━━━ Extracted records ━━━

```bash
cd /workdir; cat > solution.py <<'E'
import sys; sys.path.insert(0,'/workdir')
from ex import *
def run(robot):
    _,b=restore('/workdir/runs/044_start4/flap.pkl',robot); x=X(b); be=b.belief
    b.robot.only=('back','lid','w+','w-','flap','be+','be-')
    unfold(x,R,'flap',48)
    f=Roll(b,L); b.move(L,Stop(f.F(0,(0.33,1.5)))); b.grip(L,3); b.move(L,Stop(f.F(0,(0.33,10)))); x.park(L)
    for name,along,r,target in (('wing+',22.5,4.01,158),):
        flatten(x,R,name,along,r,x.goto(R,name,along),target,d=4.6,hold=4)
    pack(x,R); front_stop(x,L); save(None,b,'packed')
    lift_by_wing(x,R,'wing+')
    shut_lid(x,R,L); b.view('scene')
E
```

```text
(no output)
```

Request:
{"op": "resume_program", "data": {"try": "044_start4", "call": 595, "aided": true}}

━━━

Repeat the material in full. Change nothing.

```bash
cd /workdir; cat > solution.py <<'E'
import sys; sys.path.insert(0,'/workdir')
from ex import *
def run(robot):
    _,b=restore('/workdir/runs/044_start4/flap.pkl',robot); x=X(b); be=b.belief
    b.robot.only=('back','lid','w+','w-','flap','be+','be-')
    unfold(x,R,'flap',48)
    f=Roll(b,L); b.move(L,Stop(f.F(0,(0.33,1.5)))); b.grip(L,3); b.move(L,Stop(f.F(0,(0.33,10)))); x.park(L)
    for name,along,r,target in (('wing+',22.5,4.01,158),):
        flatten(x,R,name,along,r,x.goto(R,name,along),target,d=4.6,hold=4)
    pack(x,R); front_stop(x,L); save(None,b,'packed')
    lift_by_wing(x,R,'wing+')
    shut_lid(x,R,L); b.view('scene')
E
```

```text
(no output)
```

Request:
{"op": "resume_program", "data": {"try": "044_start4", "call": 595, "aided": true}}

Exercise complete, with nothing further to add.